Still, hitting similar crises to those who marked the human population since at least the bronze age, and saying everything is fine and the best there is is really a stupid move, in my view.
Societies have existed (and exist, to a lesser extent) who were organized differently. They had lights and shadows: we should learn how to get the lights and avoid the shadows.
Basically, my thoughts revolve around three main thoughts.
1)Wealth is not a fixed quantity, and it does not depend on resources alone. A basic ground of available and valuable resources are organized in a specific manner that make them fruitful. Wealth is resources times organization. The wealth level of a society is mostly an organizational equilibrium that the society is able to keep. For this reason, wealth is not "produced", wealth is "increased": when the society is able to reach and maintain a higher level of organizational complexity, wealth grows.

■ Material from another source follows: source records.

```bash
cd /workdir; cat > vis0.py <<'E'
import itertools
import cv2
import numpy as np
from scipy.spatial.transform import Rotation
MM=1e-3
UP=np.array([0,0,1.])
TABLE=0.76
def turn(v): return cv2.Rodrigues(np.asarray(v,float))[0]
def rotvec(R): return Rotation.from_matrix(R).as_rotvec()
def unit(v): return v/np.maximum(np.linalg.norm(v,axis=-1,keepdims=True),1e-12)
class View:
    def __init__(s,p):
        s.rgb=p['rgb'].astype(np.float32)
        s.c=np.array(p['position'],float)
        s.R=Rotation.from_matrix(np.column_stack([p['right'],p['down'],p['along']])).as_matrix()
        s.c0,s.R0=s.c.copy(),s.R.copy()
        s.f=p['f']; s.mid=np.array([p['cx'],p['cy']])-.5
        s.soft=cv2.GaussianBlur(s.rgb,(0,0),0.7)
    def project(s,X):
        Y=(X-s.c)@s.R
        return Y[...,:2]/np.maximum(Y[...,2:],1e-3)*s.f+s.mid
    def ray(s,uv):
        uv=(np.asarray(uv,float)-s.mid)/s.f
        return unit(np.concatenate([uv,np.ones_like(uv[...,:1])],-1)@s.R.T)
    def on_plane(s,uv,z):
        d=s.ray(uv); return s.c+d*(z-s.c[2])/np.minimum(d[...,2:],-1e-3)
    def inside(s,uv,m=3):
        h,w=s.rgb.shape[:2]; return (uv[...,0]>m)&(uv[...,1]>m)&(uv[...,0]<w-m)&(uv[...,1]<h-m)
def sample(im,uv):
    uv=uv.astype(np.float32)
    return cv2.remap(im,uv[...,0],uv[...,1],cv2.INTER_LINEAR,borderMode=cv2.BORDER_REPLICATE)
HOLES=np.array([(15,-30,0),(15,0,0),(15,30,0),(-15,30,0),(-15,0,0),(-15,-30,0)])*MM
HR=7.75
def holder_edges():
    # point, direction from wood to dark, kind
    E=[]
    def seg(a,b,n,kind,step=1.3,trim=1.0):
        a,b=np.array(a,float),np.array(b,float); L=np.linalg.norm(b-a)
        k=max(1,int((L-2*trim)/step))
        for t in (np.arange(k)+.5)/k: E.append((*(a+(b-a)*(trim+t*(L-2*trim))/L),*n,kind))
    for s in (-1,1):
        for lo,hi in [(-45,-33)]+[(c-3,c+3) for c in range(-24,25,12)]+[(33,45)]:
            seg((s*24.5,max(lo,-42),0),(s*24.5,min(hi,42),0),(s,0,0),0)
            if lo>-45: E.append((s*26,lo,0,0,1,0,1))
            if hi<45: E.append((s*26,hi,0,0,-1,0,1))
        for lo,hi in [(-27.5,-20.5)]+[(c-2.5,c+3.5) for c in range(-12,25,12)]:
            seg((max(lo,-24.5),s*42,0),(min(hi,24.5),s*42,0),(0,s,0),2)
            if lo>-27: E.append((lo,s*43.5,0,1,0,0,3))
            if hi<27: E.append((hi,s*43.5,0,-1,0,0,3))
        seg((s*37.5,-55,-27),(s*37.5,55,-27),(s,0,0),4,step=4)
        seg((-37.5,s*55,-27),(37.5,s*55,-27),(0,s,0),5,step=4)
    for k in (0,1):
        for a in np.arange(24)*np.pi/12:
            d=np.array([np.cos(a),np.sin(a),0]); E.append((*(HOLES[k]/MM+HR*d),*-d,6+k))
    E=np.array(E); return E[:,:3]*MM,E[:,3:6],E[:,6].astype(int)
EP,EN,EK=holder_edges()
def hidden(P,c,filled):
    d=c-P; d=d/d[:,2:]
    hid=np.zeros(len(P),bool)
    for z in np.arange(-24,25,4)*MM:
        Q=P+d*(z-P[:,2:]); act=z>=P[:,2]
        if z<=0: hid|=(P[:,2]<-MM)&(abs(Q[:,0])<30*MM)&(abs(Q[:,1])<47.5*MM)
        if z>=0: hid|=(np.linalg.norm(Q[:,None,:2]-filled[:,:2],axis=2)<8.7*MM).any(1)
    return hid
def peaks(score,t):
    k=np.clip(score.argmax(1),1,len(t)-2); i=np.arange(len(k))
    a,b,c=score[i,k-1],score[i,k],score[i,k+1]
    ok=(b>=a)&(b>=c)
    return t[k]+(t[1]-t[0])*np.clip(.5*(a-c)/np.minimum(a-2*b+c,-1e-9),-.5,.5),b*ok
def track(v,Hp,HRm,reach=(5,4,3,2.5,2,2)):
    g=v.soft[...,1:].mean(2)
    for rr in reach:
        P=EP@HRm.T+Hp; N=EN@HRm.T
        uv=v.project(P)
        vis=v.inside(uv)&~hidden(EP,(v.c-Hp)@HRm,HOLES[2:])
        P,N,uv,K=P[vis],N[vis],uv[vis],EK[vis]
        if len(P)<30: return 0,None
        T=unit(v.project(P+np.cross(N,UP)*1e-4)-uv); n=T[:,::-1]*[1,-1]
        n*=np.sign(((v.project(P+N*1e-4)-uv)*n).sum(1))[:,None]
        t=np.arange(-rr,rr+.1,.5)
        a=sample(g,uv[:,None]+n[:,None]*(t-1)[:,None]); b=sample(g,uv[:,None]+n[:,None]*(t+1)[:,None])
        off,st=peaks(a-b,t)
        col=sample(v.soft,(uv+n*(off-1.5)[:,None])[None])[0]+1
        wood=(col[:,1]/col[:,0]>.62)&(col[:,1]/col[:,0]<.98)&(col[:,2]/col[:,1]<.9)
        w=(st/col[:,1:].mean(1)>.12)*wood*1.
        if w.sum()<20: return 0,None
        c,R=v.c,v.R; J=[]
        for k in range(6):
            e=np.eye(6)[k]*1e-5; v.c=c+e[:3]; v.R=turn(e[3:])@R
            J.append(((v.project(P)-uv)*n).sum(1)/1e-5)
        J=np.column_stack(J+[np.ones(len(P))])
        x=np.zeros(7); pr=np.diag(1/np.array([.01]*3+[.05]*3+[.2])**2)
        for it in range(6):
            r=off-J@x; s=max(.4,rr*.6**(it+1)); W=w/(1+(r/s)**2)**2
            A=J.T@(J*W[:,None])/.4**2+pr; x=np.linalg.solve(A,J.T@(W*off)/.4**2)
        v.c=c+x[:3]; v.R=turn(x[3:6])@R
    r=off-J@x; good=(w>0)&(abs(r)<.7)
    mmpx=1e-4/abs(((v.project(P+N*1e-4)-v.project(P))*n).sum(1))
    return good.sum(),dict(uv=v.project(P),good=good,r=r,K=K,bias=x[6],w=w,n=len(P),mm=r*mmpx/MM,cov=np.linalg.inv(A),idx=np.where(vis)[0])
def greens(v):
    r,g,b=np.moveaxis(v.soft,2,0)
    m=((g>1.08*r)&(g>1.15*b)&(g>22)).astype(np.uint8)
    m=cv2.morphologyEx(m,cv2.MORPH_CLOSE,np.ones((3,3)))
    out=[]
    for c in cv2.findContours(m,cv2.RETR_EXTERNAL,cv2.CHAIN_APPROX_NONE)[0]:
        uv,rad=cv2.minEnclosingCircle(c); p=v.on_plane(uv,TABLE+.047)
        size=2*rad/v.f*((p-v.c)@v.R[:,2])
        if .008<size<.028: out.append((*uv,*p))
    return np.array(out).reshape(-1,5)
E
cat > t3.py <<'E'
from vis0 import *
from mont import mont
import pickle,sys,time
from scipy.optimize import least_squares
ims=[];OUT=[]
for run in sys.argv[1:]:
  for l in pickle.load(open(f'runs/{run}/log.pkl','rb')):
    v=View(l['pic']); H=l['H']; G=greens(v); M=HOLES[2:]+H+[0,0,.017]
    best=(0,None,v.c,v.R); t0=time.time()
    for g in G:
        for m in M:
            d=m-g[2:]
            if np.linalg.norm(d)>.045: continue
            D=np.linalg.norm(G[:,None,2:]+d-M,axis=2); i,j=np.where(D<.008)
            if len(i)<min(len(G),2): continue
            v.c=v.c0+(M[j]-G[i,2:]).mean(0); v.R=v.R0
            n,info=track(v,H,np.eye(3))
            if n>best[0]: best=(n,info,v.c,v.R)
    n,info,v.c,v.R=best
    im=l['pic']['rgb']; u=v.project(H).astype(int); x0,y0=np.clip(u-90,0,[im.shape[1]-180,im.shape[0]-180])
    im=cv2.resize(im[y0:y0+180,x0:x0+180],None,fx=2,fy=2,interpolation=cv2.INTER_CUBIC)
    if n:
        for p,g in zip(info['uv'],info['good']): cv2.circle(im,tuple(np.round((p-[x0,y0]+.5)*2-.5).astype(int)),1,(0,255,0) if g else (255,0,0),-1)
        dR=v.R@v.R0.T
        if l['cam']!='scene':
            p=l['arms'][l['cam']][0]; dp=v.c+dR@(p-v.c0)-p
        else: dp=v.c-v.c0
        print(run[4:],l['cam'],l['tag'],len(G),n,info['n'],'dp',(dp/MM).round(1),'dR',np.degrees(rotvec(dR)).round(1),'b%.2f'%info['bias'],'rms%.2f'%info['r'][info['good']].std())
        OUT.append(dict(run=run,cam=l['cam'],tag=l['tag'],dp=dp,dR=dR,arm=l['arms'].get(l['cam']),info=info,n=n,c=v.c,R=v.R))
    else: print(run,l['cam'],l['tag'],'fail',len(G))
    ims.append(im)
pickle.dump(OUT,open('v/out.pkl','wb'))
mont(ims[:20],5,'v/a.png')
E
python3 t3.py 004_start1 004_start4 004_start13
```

On a personal level, wealth is not increased by simply "getting rich", because you can become rich by depleting one or more resources or by stealing; rather it is increased when personal work modify the organizational structure towards a more functional balance. Wealth is only increased by three means: with our minds, to understand what to do; with our hands, to learn how to do it; with our time, that we actually use to do it.
We should reward these things, not something else. If someone gets rich while doing nothing, that is taking away from wealth, not adding up to it. If someone gets rich by depleting a resource or by exploiting someone else's work, or by controlling a resource and selling it a enormously high prices, that is taking away from wealth, not adding up to it.
The amount of people taking away more than they contribute is staggering, and some of them are revered as great people. This shows things could be better.
Also, capital is a resource, like all the others.
2) market is not "the answer"; market is a human behaviour, a mechanistic -cooperation- strategy veined with individualism (yes, market is -cooperation-, not competition). It works on a balance of conditions and realations and it needs a "fertile ground" of social and practical conditions to really shine and bring wealth and growth. The more you get imbalances and disfunctions and blocks, the less it works. If the conditions are wrong, it can turn into a destructive force, an exploiting tool. It is much definitely not a balncing factor itself (it's not the "benevolent god" of the ideologues)
3) Being humans, we tend to overdo (or underdo) things, until the system is not balanced anymore and we get a crisis. This is cyclical and stupidly wasteful. We know it will happen, we should take the necessary precautions to avoid or limit the deep destructive plunges that are bound to happen.
The idea that we have to crash down and start over from time to time is time- and resource-consuming, and given the timespan of those things, if you live during the downward phase, chances are you won't live enough to get to the next peak, even if you survive the crash.
So, let's not be stupid, let's work together to make the lives of everyone better, and to free time for them to try to get us all to an higher and better level of organizational complexity.
The "individualism is the only way" is the lie selfish people tell you to get your things when they are stronger and exploit you when they need you.
So basically what humans have been doing since cave times more or less...
Shouldn't we be evolve a little, then, instead of repeating the same errors over and over and over?